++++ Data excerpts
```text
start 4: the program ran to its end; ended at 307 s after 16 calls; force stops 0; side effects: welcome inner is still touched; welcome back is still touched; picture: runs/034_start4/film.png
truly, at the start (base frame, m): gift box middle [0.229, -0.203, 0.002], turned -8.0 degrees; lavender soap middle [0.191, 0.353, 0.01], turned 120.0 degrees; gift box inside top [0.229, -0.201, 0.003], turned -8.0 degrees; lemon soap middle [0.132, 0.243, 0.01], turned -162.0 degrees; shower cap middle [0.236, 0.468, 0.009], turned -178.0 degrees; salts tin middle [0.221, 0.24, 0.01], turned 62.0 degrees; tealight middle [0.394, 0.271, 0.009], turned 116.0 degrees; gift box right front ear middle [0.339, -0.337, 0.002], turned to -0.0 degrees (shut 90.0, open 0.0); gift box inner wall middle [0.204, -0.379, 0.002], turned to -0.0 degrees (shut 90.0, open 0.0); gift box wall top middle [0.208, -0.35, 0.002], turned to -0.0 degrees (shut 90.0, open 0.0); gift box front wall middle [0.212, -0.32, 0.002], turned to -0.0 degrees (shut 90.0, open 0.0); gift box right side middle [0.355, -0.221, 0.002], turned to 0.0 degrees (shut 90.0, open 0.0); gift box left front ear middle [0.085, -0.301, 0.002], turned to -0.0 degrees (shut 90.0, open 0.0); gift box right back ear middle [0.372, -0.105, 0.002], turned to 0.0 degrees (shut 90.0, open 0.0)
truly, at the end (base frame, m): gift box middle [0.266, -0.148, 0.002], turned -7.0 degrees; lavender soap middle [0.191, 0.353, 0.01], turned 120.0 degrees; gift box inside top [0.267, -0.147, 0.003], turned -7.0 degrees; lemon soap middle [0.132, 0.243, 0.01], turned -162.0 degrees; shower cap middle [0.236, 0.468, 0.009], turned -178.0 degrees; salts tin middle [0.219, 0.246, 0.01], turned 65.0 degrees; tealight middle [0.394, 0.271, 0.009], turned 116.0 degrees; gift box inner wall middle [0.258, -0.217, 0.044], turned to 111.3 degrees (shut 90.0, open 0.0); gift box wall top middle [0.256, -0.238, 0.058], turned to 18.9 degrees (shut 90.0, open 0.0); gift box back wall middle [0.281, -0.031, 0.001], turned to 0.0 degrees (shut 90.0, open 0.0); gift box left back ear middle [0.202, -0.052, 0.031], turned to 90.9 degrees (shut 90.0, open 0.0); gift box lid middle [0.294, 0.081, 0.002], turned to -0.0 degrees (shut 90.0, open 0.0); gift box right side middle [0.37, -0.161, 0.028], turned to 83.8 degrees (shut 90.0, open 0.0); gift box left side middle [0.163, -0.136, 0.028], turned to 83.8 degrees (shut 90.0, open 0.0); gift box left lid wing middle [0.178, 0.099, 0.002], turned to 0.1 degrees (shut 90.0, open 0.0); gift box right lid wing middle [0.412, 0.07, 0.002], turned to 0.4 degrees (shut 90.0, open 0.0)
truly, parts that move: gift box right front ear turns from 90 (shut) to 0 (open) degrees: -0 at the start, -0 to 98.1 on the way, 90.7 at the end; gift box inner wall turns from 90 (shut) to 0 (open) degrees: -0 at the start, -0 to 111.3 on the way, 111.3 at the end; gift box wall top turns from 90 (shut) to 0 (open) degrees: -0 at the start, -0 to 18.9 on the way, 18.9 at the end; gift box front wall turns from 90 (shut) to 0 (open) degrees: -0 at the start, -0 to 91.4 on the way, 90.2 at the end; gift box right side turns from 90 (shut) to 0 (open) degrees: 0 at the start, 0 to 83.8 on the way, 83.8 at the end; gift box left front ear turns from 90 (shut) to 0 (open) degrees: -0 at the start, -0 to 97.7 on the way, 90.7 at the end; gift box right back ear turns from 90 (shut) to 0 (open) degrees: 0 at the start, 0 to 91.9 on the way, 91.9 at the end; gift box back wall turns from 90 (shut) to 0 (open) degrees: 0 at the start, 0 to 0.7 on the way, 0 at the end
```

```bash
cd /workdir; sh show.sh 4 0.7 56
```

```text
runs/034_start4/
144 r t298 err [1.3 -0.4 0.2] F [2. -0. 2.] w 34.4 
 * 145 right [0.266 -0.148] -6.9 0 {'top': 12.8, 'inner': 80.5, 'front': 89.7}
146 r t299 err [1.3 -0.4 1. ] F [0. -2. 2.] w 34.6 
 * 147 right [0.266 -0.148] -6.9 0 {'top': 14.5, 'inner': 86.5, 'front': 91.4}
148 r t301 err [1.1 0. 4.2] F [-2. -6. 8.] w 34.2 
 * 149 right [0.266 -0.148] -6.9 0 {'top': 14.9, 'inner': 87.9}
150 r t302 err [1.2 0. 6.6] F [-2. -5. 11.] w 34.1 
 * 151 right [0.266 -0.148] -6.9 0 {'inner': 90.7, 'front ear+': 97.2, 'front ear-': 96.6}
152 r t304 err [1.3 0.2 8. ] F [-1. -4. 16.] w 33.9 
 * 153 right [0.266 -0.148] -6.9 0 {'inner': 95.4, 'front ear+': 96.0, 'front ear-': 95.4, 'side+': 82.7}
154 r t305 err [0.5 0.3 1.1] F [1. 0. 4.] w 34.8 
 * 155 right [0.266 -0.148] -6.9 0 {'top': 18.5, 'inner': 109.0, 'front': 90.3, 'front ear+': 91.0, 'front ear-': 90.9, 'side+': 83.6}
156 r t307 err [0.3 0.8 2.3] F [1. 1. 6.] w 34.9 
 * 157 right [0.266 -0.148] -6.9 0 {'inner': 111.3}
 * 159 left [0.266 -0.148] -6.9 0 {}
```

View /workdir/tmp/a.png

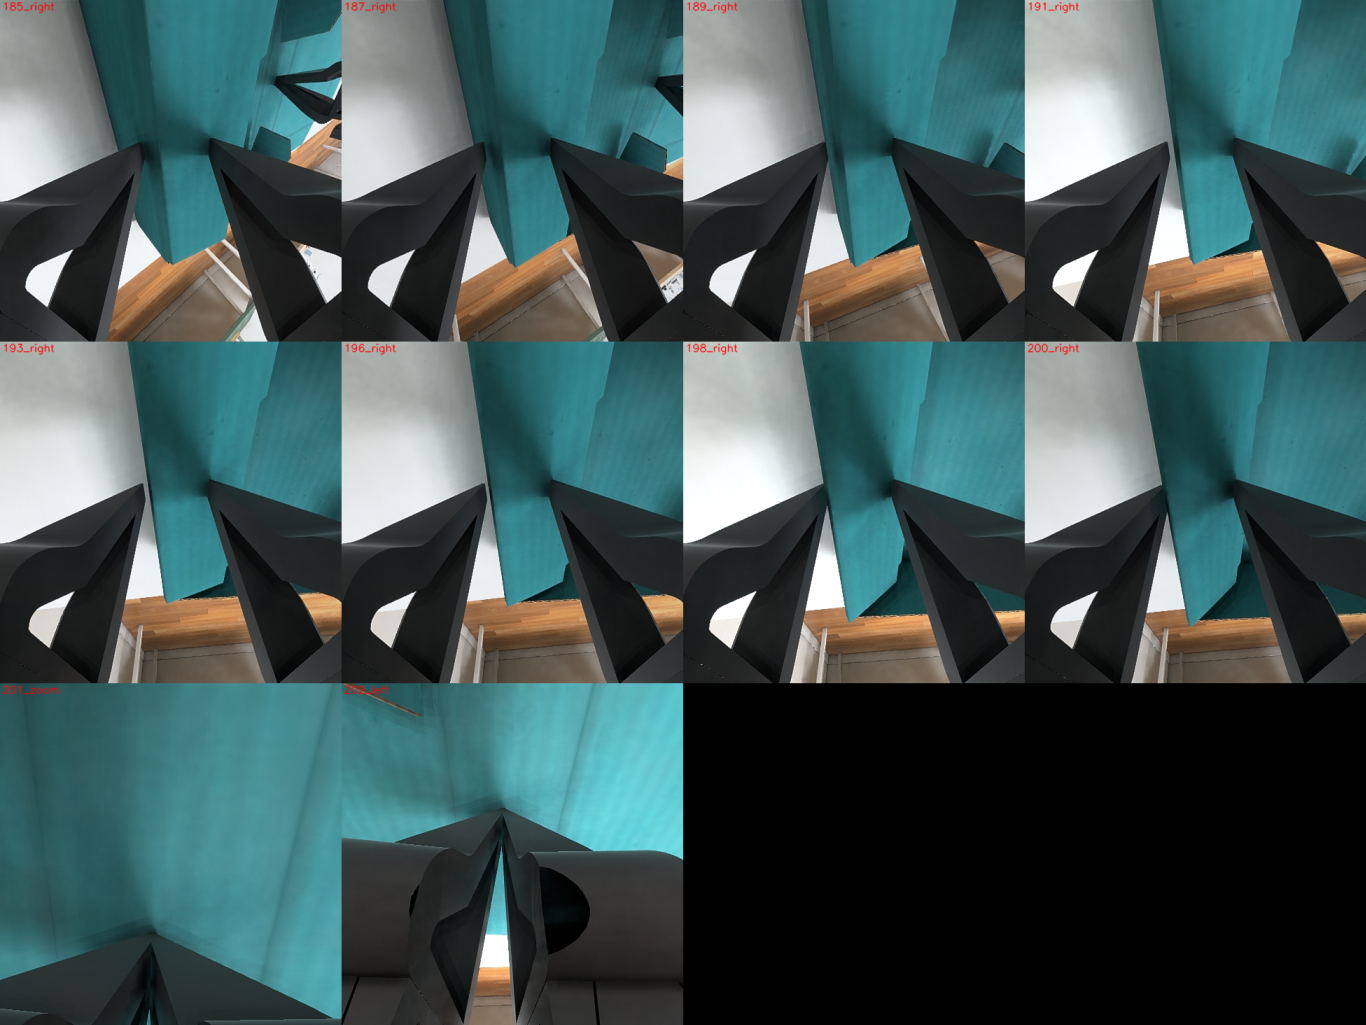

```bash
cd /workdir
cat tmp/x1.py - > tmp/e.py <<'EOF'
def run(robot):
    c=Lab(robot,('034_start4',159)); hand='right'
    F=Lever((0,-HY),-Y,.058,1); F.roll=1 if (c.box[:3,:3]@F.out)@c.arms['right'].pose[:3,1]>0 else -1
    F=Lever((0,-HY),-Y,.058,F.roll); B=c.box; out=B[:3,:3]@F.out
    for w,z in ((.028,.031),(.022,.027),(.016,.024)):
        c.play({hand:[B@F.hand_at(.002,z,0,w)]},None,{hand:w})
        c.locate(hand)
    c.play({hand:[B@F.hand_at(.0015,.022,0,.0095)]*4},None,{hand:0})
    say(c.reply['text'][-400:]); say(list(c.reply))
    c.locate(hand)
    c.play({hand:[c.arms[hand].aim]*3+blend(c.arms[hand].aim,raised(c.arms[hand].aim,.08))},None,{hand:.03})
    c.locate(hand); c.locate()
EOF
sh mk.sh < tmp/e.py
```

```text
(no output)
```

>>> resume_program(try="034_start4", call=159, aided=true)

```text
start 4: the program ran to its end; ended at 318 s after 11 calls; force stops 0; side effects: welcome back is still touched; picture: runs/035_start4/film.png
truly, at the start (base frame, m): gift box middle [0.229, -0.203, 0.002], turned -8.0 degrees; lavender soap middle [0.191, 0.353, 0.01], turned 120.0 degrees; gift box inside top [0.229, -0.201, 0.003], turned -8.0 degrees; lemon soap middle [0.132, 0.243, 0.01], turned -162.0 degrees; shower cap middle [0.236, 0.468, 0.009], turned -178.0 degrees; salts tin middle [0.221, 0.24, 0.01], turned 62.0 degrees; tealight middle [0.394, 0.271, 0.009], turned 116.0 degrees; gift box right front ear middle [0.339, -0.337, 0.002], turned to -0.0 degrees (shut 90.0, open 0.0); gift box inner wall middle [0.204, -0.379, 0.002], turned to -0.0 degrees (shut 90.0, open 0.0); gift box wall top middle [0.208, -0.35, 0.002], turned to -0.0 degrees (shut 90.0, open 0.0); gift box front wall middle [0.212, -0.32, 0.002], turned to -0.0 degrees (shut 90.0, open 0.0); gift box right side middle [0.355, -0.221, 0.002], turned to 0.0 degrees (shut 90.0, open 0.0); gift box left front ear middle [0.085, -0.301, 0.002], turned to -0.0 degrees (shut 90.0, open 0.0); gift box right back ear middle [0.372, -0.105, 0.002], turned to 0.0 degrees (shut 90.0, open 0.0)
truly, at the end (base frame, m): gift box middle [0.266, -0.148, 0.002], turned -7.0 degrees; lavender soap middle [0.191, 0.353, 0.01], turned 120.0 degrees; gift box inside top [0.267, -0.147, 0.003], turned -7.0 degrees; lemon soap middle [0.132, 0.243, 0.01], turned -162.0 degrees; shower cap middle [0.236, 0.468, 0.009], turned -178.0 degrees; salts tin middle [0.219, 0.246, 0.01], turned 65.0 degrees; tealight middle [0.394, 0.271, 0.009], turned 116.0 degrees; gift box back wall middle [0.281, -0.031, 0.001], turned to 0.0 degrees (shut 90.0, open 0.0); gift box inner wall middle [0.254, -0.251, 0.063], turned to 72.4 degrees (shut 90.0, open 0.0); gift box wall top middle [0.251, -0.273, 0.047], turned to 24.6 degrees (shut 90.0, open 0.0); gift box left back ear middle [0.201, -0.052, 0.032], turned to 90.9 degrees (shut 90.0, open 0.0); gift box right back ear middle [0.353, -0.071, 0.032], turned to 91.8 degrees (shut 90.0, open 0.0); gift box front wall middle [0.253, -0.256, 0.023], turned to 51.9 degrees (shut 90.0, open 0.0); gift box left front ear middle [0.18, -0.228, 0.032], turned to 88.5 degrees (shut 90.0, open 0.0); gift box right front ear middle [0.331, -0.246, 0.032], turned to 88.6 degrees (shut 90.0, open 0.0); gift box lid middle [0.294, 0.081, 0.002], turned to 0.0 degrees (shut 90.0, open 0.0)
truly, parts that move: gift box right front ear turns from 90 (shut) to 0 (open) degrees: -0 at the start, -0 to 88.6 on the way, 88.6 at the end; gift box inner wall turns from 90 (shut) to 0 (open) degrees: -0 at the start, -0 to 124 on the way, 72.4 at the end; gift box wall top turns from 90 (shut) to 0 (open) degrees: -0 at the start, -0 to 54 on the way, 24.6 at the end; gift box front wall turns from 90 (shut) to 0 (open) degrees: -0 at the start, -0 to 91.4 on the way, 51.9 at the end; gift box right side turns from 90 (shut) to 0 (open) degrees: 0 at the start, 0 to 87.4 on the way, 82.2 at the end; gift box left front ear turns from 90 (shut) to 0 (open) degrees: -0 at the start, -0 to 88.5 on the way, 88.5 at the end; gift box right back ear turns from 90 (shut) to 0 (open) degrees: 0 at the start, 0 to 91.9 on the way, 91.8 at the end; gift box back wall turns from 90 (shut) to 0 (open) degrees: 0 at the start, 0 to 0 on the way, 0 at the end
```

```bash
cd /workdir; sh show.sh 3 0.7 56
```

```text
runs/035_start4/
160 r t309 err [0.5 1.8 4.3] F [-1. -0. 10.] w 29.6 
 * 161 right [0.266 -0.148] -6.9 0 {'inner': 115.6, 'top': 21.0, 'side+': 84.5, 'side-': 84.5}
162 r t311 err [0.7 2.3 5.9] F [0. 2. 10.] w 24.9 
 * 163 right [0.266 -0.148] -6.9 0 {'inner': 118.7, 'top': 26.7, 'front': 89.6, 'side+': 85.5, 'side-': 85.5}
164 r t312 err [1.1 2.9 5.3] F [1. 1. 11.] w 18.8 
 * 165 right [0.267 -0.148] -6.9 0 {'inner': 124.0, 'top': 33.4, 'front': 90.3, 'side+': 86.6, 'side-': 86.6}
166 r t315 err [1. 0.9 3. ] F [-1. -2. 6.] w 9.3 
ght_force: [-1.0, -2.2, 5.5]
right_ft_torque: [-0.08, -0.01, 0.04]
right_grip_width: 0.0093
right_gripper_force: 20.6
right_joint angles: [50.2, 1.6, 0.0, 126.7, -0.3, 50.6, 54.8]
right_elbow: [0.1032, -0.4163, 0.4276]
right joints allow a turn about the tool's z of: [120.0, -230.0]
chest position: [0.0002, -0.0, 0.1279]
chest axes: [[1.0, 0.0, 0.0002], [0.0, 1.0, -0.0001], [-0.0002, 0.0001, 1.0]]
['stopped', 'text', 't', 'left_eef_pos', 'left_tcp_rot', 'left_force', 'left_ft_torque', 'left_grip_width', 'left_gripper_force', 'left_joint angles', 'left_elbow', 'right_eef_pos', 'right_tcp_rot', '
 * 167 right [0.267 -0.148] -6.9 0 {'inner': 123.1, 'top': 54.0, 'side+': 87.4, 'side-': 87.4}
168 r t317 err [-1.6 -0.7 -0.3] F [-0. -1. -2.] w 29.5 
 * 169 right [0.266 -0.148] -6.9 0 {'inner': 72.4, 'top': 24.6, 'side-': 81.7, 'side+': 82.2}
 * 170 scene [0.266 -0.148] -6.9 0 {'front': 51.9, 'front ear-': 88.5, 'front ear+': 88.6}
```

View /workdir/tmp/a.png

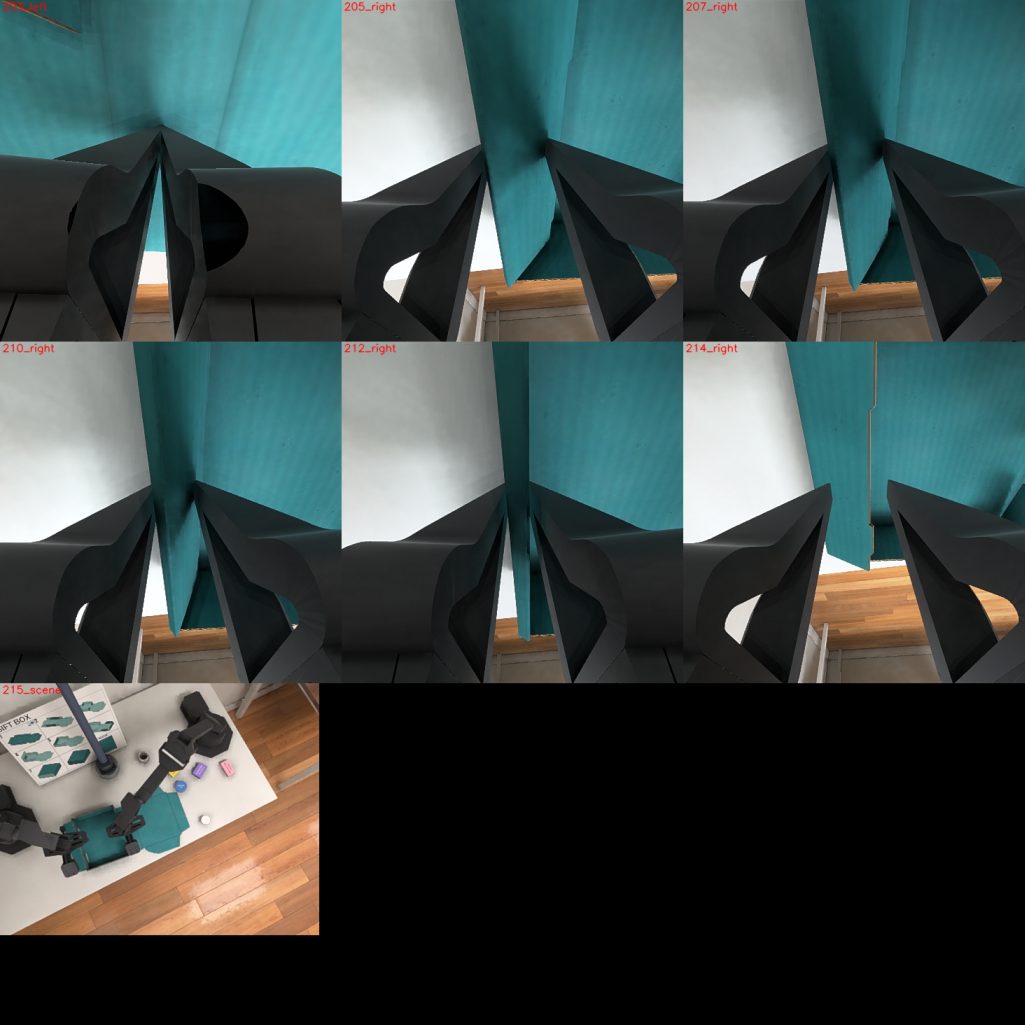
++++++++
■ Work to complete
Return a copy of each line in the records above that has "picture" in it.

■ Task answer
start 4: the program ran to its end; ended at 307 s after 16 calls; force stops 0; side effects: welcome inner is still touched; welcome back is still touched; picture: runs/034_start4/film.png
start 4: the program ran to its end; ended at 318 s after 11 calls; force stops 0; side effects: welcome back is still touched; picture: runs/035_start4/film.png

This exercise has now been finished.